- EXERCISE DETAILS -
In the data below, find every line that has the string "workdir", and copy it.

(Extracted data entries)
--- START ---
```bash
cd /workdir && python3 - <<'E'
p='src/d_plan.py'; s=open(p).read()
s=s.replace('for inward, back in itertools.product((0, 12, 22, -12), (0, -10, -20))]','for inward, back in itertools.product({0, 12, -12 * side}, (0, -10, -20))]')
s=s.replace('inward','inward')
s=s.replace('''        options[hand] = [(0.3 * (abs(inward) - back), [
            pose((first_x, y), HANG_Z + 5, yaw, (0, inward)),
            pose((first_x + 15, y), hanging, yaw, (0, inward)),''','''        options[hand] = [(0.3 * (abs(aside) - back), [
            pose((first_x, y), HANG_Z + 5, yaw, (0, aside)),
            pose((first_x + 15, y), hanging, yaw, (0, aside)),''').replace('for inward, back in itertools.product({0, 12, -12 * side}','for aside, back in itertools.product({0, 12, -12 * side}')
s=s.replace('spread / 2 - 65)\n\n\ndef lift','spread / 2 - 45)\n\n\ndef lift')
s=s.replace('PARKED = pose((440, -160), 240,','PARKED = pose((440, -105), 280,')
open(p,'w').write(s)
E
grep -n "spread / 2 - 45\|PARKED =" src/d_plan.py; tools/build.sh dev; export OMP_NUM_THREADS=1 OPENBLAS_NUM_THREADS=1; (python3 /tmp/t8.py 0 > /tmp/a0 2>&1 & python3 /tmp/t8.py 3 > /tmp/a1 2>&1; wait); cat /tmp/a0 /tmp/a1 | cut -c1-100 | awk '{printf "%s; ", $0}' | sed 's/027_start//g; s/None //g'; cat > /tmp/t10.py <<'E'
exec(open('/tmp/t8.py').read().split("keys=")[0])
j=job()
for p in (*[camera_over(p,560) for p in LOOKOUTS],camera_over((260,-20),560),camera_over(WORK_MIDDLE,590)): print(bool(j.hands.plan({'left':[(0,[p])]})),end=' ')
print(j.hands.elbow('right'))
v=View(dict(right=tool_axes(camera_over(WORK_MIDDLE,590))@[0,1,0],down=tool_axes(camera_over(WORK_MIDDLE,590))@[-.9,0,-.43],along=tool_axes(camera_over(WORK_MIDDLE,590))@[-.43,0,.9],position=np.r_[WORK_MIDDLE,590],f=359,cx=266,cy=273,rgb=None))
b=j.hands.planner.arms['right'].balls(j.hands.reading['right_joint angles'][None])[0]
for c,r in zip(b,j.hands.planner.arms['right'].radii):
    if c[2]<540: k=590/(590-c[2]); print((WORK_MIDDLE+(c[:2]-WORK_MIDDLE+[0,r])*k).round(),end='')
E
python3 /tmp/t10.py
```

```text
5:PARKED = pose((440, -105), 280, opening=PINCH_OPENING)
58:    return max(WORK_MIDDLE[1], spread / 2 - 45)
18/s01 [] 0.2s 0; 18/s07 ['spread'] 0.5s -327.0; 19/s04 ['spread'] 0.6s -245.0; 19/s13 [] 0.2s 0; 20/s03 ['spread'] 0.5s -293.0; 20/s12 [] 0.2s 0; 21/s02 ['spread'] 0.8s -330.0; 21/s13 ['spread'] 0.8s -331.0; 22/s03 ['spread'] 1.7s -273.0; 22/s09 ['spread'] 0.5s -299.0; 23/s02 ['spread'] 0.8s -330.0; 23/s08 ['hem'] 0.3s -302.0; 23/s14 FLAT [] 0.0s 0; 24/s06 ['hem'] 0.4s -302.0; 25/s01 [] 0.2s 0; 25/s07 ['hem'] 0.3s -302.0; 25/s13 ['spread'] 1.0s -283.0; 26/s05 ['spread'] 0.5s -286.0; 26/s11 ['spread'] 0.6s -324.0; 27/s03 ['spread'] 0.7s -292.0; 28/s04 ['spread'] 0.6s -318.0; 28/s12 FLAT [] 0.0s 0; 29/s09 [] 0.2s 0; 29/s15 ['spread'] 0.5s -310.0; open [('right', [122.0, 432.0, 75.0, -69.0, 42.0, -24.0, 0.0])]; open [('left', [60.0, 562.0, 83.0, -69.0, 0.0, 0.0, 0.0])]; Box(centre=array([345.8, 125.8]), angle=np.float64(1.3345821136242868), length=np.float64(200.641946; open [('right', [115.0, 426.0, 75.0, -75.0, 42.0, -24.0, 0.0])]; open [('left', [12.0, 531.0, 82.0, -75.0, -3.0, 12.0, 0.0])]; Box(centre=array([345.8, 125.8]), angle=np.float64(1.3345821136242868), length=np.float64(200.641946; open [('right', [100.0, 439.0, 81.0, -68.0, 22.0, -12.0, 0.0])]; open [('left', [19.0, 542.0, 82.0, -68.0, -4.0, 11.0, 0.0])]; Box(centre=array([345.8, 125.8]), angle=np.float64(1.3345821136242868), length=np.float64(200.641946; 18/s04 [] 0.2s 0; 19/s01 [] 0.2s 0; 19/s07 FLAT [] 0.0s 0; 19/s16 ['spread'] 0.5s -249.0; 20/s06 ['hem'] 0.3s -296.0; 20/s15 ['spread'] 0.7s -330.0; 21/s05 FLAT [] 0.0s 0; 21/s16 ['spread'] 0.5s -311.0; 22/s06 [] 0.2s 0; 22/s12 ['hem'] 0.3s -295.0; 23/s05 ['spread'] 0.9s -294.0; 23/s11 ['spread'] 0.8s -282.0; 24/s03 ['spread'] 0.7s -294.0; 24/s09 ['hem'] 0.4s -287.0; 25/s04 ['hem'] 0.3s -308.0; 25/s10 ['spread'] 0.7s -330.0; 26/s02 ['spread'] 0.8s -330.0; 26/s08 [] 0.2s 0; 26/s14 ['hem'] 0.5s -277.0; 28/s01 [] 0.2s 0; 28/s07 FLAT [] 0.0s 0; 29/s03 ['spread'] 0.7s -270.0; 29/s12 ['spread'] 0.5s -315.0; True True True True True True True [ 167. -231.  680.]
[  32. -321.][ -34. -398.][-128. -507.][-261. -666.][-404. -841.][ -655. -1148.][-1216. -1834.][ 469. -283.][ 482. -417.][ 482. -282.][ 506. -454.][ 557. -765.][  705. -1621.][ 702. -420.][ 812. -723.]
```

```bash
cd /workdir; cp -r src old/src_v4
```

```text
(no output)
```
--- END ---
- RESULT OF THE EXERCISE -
cd /workdir && python3 - <<'E'
cd /workdir; cp -r src old/src_v4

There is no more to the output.